Very interesting, the evolution of the vampire concept. I profess to having no clue regarding the history of the vampire lore, but I do think that it was Bram Stoker’s Dracula that most effectively spread this tale of the night-crawling blood-drinking creatures. I am more familiar with the modern-day concepts of the vampire made by writers of today such as the legendary Anne Rice, and the blossoming Stephenie Meyer, and also as popularized in anime through Blood Plus and Vampire Knight. It is interesting to note how ‘stories turn into legends, and legends turn into myths’ as they change based on interpretation by the story-teller and the story-receiver. Evidence both of the feebleness of human memory, and the craftiness of the human mind. Ah yes. This is about the human mind in the long run—which is why it so fascinates me like nothing else. Save the immortal and inhumanly beautiful creatures of the night, the Gothic vampires.
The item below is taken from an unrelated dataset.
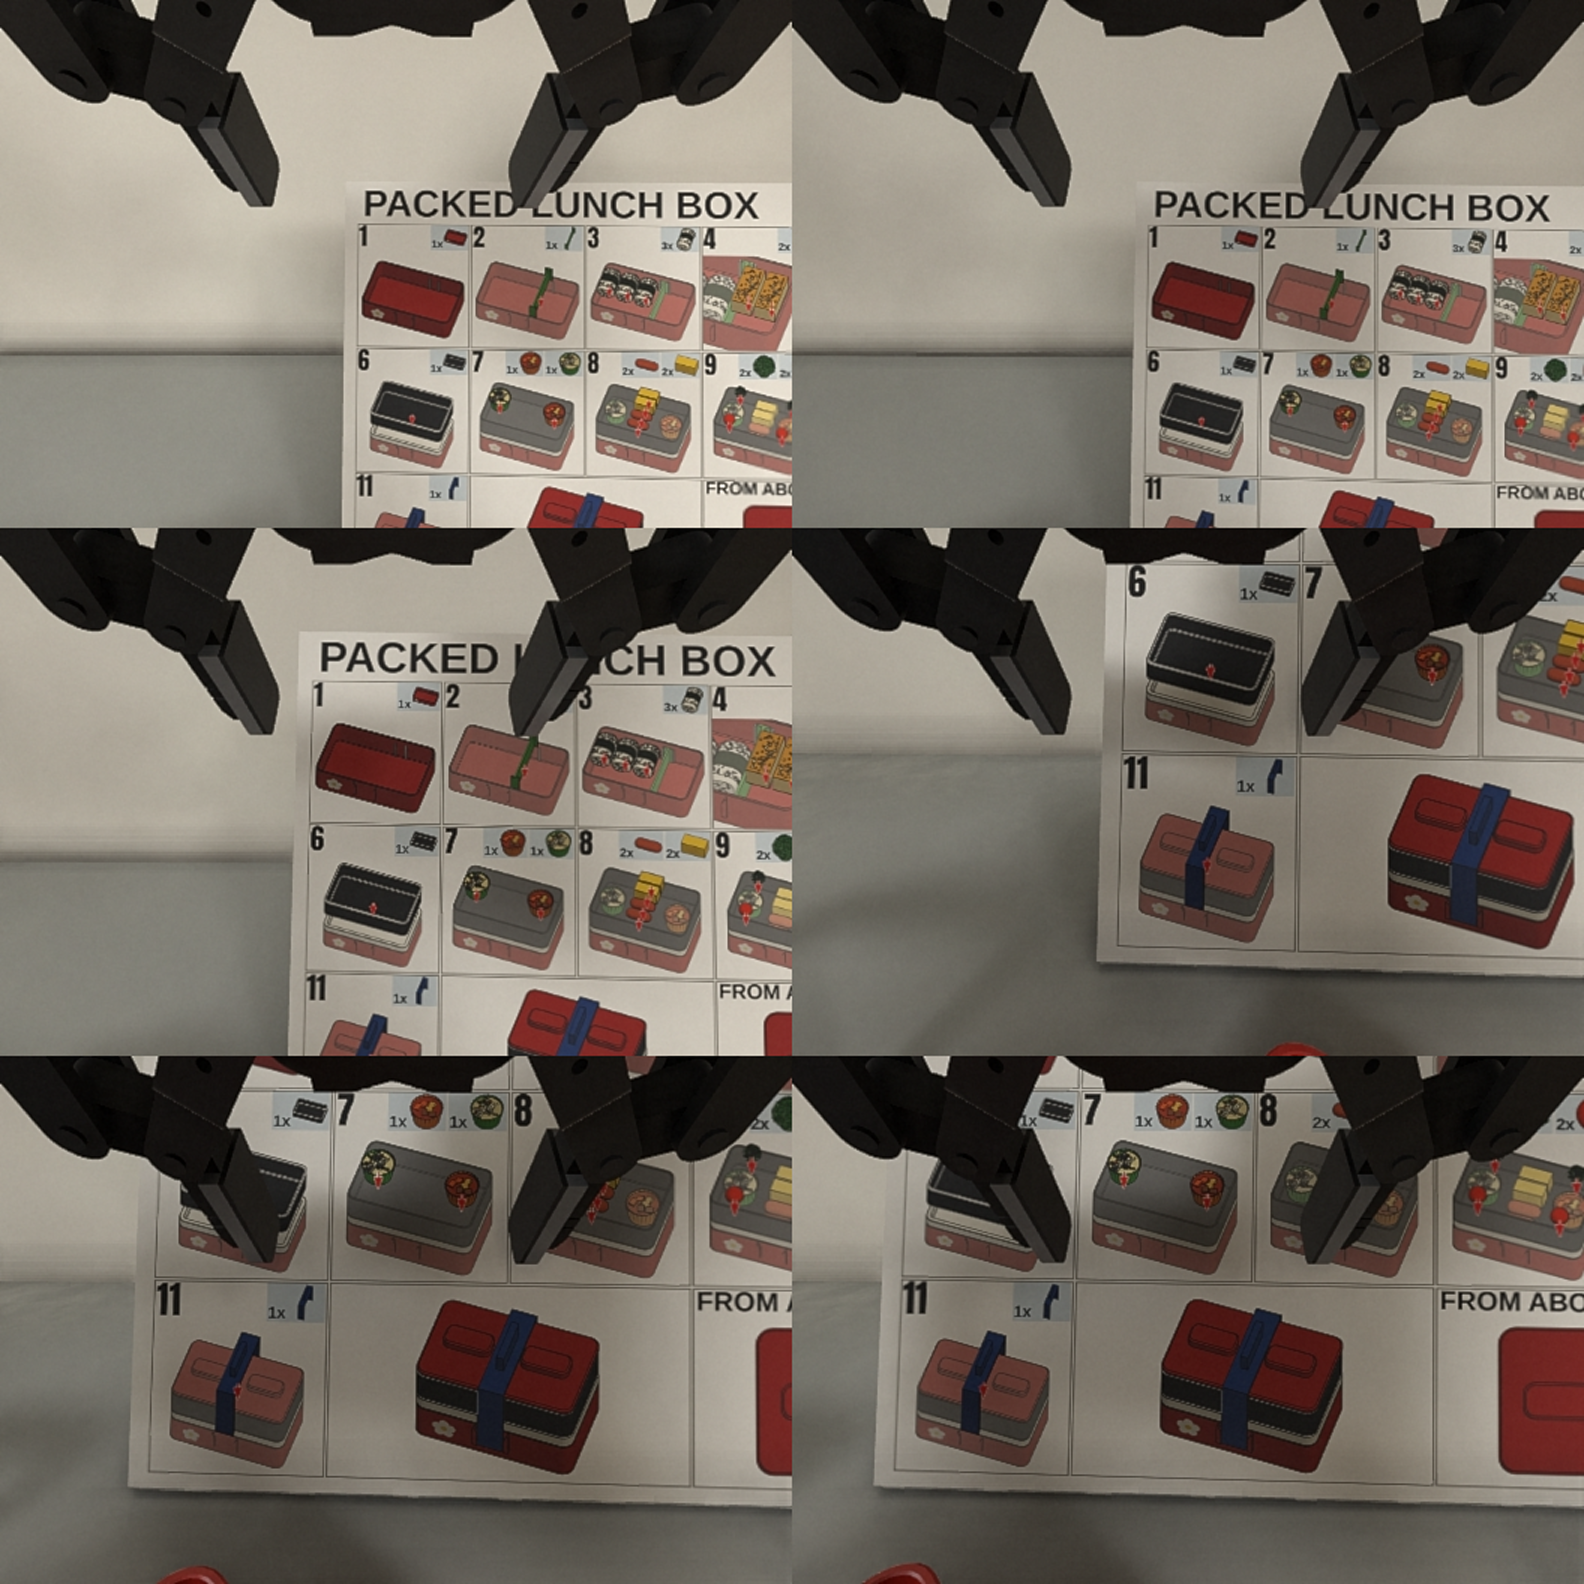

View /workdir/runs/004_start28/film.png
So we begin by a brief outlining of the original vampire, Stoker’s brainchild, Count Dracula. I think it was this vampire who could be killed by a stake through the heart followed by a burning of the body in a pyre. He lives also in darkness, as the sun burns him also. I’m not sure (as I have not read the text), but perhaps he also has an aversion to garlic. However, Dracula is quite the ugly version of the vampires we know. The following is an excerpt from the book, cited in Encarta Encyclopedia (the software, a very brilliant and most efficient invention indeed, imagine being able to keep perhaps 30 volumes of the encyclopedia in one tiny fraction of one of my three hard disks):

…“His face was a strong—a very strong—aquiline, with high bridge of the thin nose and peculiarly arched nostrils; with lofty domed forehead, and hair growing scantily round the temples, but profusely elsewhere. His eyebrows were very massive, almost meeting over the nose, and with bushy hair that seemed to curl in its own profusion. The mouth, so far as I could see it under the heavy moustache, was fixed and rather cruel-looking, with peculiarly sharp white teeth; these protruded over the lips, whose remarkable ruddiness showed astonishing vitality in a man of his years. For the rest, his ears were pale and at the tops extremely pointed; the chin was broad and strong, and the cheeks firm though thin. The general effect was one of extraordinary pallor.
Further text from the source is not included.